The class Holothuroidea is composed of creatures called sea cucumbers. A sea cucumber is so named due to the fact that many members of this group resemble the garden variety of cucumber. They also don’t really have spiny skin, so they are the exception to the Echinoderm “spiny skin” rule.
But other anatomical features make it obvious that sea cucumbers are clearly related to the other echinoderms. For example, they have tube feet. Sea cucumbers are often somewhat football-shaped and lay on their side on the bottom.

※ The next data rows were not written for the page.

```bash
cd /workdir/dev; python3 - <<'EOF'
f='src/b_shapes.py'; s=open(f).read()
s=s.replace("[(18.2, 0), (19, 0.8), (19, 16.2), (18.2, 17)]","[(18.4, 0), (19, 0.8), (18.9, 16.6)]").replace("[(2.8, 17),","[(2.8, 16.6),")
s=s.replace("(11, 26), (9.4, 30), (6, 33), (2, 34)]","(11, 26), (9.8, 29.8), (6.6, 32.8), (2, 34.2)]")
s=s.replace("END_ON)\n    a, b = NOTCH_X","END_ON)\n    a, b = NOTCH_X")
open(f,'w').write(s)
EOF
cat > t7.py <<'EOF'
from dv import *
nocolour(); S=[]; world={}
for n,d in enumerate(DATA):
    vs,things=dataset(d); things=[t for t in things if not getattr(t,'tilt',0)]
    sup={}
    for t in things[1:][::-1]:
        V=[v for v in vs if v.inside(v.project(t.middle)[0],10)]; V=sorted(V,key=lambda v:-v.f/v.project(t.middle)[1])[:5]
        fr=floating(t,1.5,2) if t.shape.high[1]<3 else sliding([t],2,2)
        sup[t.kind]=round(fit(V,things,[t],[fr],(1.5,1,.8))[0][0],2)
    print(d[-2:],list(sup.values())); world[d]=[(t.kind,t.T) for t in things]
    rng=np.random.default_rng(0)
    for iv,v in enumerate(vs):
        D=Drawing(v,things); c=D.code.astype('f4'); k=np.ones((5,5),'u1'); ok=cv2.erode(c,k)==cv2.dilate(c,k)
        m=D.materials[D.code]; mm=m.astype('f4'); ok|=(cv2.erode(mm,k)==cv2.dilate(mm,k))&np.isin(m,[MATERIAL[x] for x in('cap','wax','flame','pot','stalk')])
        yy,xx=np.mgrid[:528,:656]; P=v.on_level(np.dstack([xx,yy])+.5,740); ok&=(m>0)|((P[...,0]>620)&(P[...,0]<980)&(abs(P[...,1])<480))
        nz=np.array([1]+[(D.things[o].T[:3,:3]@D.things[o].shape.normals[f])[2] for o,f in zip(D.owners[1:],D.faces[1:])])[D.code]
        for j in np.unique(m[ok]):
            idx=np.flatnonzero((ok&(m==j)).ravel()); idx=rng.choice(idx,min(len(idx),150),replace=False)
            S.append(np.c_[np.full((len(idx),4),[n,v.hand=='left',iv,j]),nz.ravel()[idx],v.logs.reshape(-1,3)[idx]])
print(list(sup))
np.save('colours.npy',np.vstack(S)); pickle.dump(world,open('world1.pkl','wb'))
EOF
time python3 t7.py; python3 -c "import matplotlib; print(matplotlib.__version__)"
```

They have 5 rows of tube feet running lengthwise, like the seams on that football. At one end of the animal is a mouth surrounded by tentacles. These tentacles are also tube feet--specially-developed tube feet--used for feeding.
Some sea cucumbers use them to feed on plankton. The tentacles collect food from passing water. Then, the cucumber sticks each tentacle in its mouth, one at a time, and licks them off.
Mmm mm, yummy plankton! Other kinds of sea cucumbers use the tentacles to sift through sand on the bottom for particles of food. You might think that an animal like this would be defenseless.
It has no spines like a sea urchin. It doesn’t even have tough spiny skin. It just looks like a soft, squishy bite-sized meal.
But when threatened, some sea cucumbers can eject a sticky disgusting goop called Cuvierian tubules to ensnare predators. Others can expel poisonous chemicals to drive predators away. As a result very few animals will eat them.
And due to that general lack of predators, sea cucumbers also make a safe home for symbiotic partners. An emperor shrimp lives in safety on a sea cucumber, and in exchange for the protection, keeps its host free of parasites. The echinoderms are a substantial group of invertebrates, pretty easy to recognize, and only found in seawater.
They aren’t particularly flashy but they are an important part of ocean ecosystems. I see echinoderms on almost every dive from the tropics to Antarctica. They are super fascinating animals of the Blue World!